Taxes on Corporations in Colombia
Information on taxes applied to corporate income and corporate capital gains
Corporate income tax. Domestic corporations are taxed on worldwide income. Domestic corporations are corporations organized under Colombian law. Branches of foreign corporations are taxed on Colombian-source income only.
Corporate income tax rates. The general tax rate for domestic corporations and branches of foreign corporations is 33%.
A special reduced income tax rate of 15% applies to legal entities qualified as Industrial Users or Service Users in a free-trade zone. Commercial Users in a free-trade zone are subject to the general income tax rate.
Reduced and gradually increasing income tax rates are available for small businesses (as defined by Law 1429, December 2011) beginning their activities on or after 1 January 2011. Zero percent of the rate applies for the first two years, 25% of the rate applies for the following three years, and the regular corporate income tax rate of 33% applies beginning in the sixth year.

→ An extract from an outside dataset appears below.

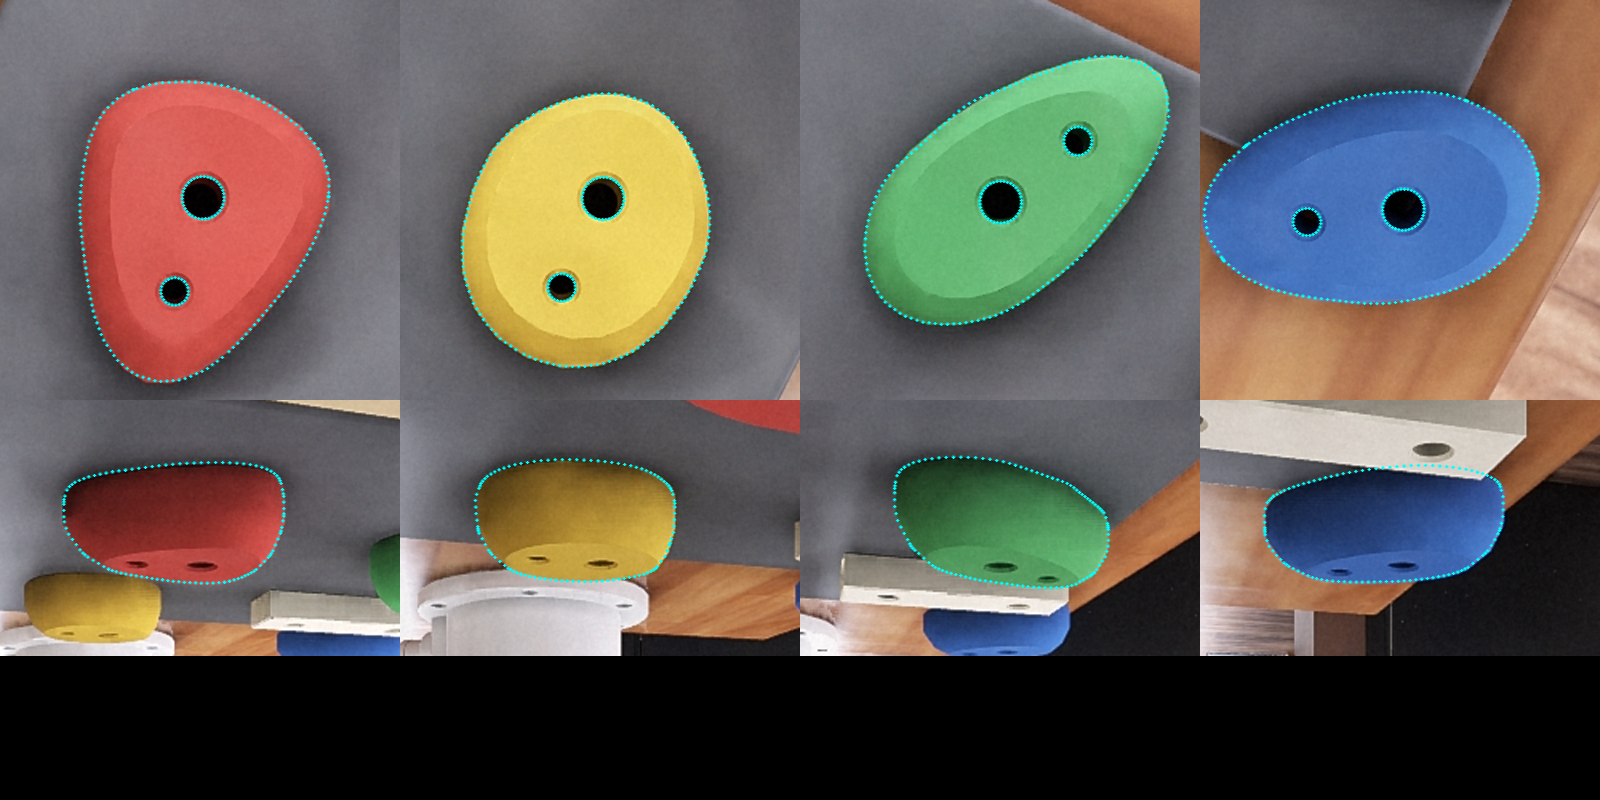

Certain tax credits are available (see Foreign tax relief).
Capital gains. The following gains are considered capital gains, which are subject to the regular corporate income tax rate of 33%:
- Gains on the transfer of fixed assets owned for more than two years
- Gains resulting from the receipt of liquidation proceeds of corporations in excess of capital contributed if the corporation existed for at least two years
Administration. The tax year is the calendar year.
During the last week of each December, the Colombian government sets the due dates for the filing of income tax returns and payment of taxes due. Tax payments are made in five installments between February and October for Larger Taxpayers (large corporations, according to conditions set by the tax authorities) and in two installments between April and June for other legal entities. Advance payments for the current tax year, which generally represent 75% of the income tax payable for the prior tax year after withholdings, must be made with these installments.
Interest on the late payment of taxes is accrued at the effective rate of usury certified by the Superintendency of Finance for the corresponding month of delay. A penalty for late filing is levied on the amount of tax assessed in the corresponding tax return at a rate of 5% or 10% for each month or a fraction thereof. The penalty for late filing cannot exceed 100% or 200% of the difference of the tax to be paid or the balance in favor, depending on the timing of the filing. The penalty for amending a return may be 10% or 20% of the difference between the amount shown on the original tax return and the correct amount, depending on the timing of the amendment.
Dividends. Dividends paid to nonresidents are not subject to tax if the dividends are paid out of profits that were taxed at the corporate level (temporal differences can affect this calculation). If the dividends were not taxed at the corporate level, dividends paid to nonresidents are subject to withholding tax at the regular corporate income tax rate of 33%. A 7% dividend tax applies to dividends declared in the 2006 and prior tax years that were reinvested in Colombia if they are remitted to nonresidents within five years after the date of reinvestment. If such dividends are reinvested for a period of five years or more, the 7% dividend tax does not apply. Dividends paid between domestic corporations are not subject to tax if the company generating the profits out of which the dividends are paid is taxed on these profits in Colombia. Otherwise, the dividends are included in the income tax return of the recipient of the dividends and taxed at the regular corporate income tax rate of 33%. A 20% withholding tax is imposed on dividends paid to residents out of profits not taxed at the corporate level if the taxpayer is required to file an income tax return; otherwise, the withholding tax rate is 33%.
Any excess paid over the par value for shares (a share premium) is taxable to a company in the year in which the share premium is distributed as a dividend.
Foreign tax relief. For domestic corporations, a credit for foreign taxes paid on foreign-source income is granted, up to the amount of Colombian tax payable on the foreign-source income.
An indirect tax credit is granted for foreign taxes paid on income at the level of the foreign company that is distributing corresponding dividends to Colombian shareholders or quota holders. This tax credit equals the amount resulting from the application of the income tax rate of the foreign company to the amount of distributed dividends. Effective from 2011, if the foreign company distributing the dividends has received dividends from other companies domiciled in the same or other jurisdictions, the tax credit equals the amount resulting from the application of the income tax rate of the foreign company to the amount of the dividends received by the Colombian taxpayer. The sum of the tax credit and indirect tax credit may not exceed the income tax payable in Colombia on such dividends.
To be entitled to the indirect tax credit, the domestic taxpayer must have direct and indirect ownership of at least 15% of the voting shares of the foreign company. In addition, to claim the direct and indirect tax credit, the domestic taxpayer must prove the effective payment of the corresponding tax in each relevant jurisdiction.
The tax credit must be claimed in the tax year in which the foreign tax is paid or in any of the following four years.